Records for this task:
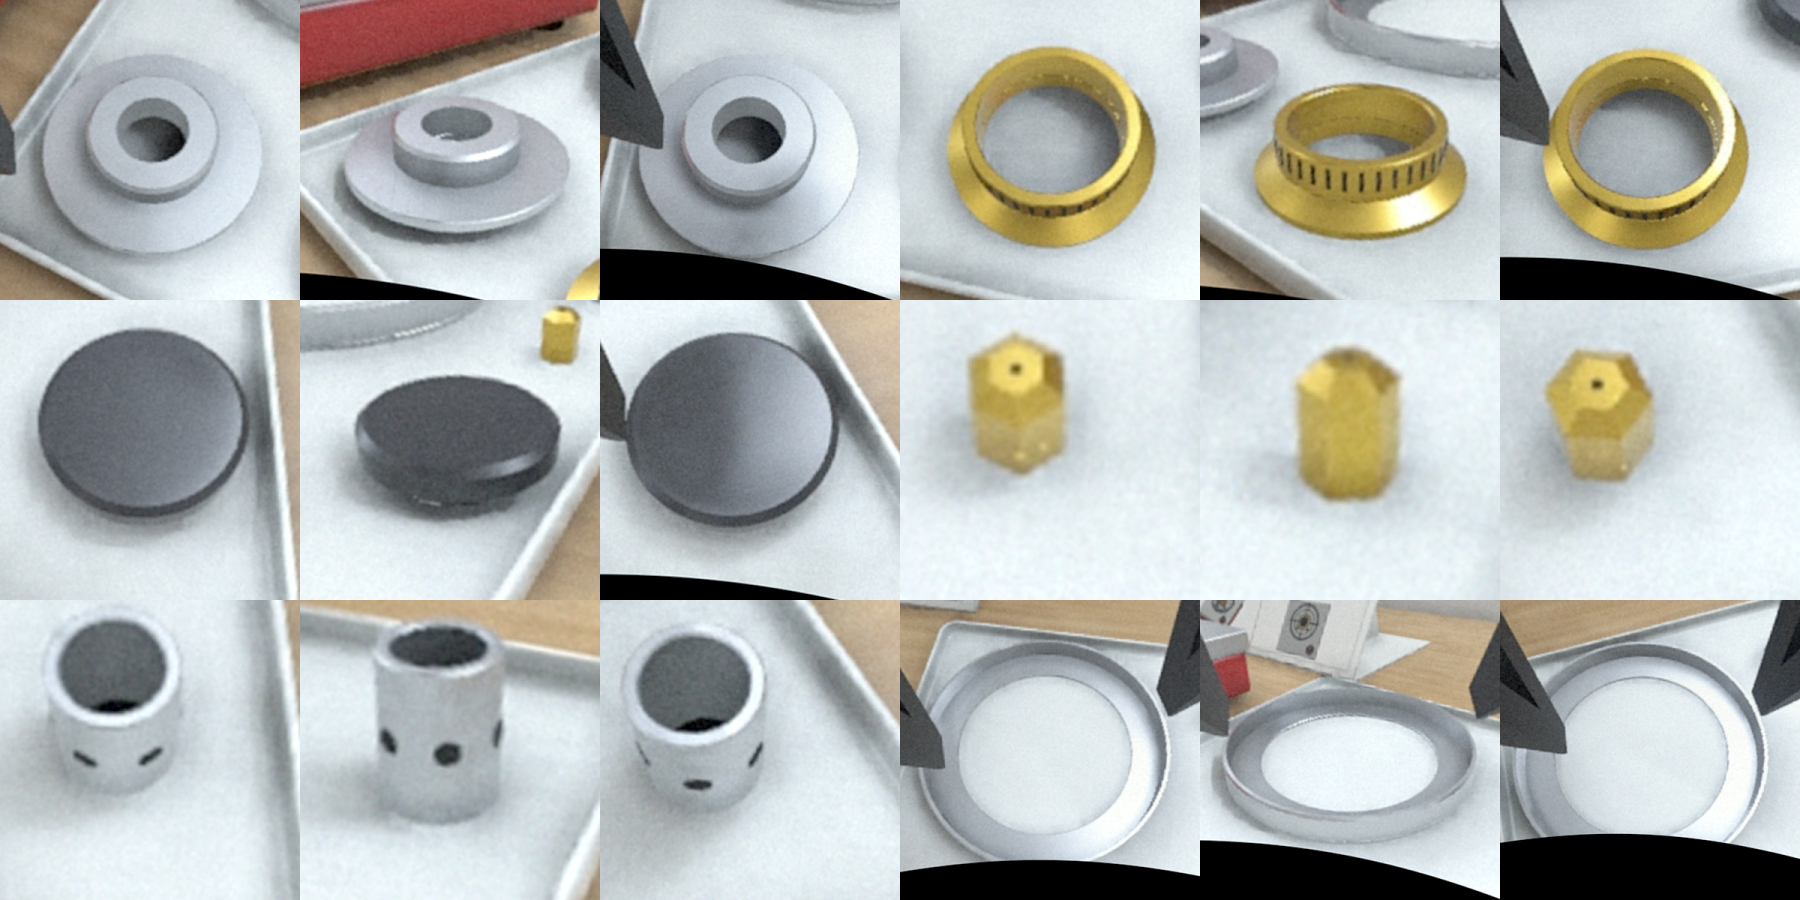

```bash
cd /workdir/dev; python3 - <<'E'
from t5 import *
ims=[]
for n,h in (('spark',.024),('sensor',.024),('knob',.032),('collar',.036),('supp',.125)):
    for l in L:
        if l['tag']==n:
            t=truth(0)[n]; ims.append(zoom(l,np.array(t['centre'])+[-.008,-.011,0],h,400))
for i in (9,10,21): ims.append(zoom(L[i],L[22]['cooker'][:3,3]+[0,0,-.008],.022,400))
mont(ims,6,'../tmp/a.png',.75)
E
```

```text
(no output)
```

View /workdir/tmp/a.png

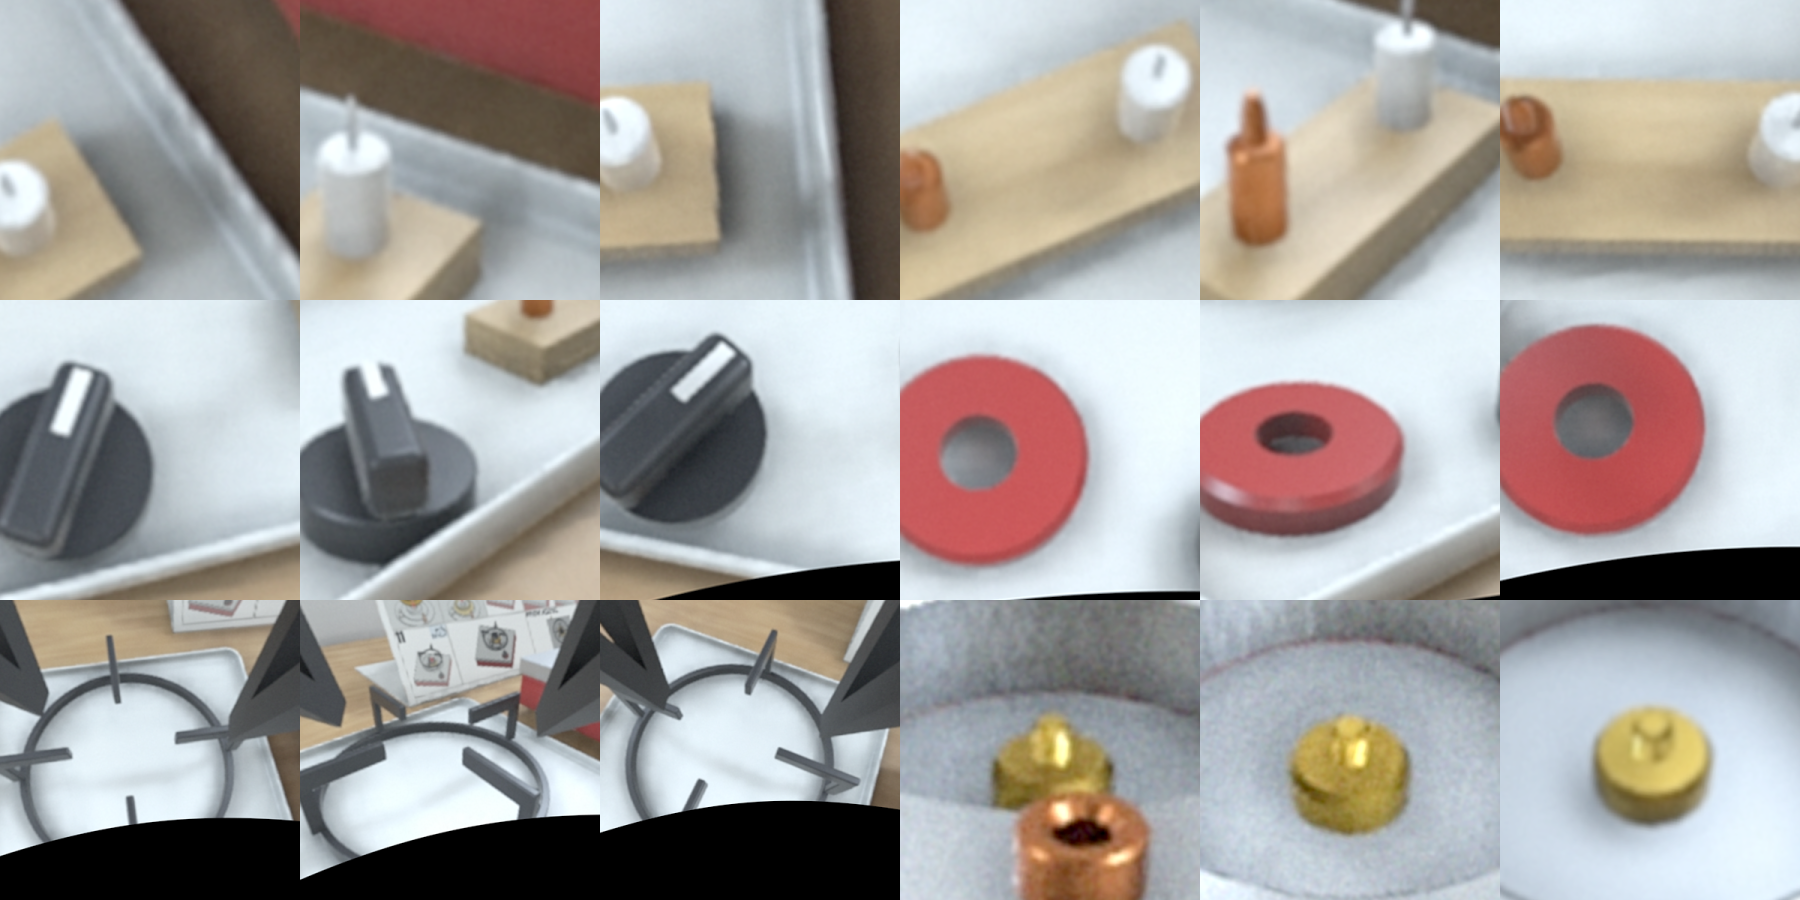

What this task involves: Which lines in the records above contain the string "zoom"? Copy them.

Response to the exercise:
            t=truth(0)[n]; ims.append(zoom(l,np.array(t['centre'])+[-.008,-.011,0],h,400))
for i in (9,10,21): ims.append(zoom(L[i],L[22]['cooker'][:3,3]+[0,0,-.008],.022,400))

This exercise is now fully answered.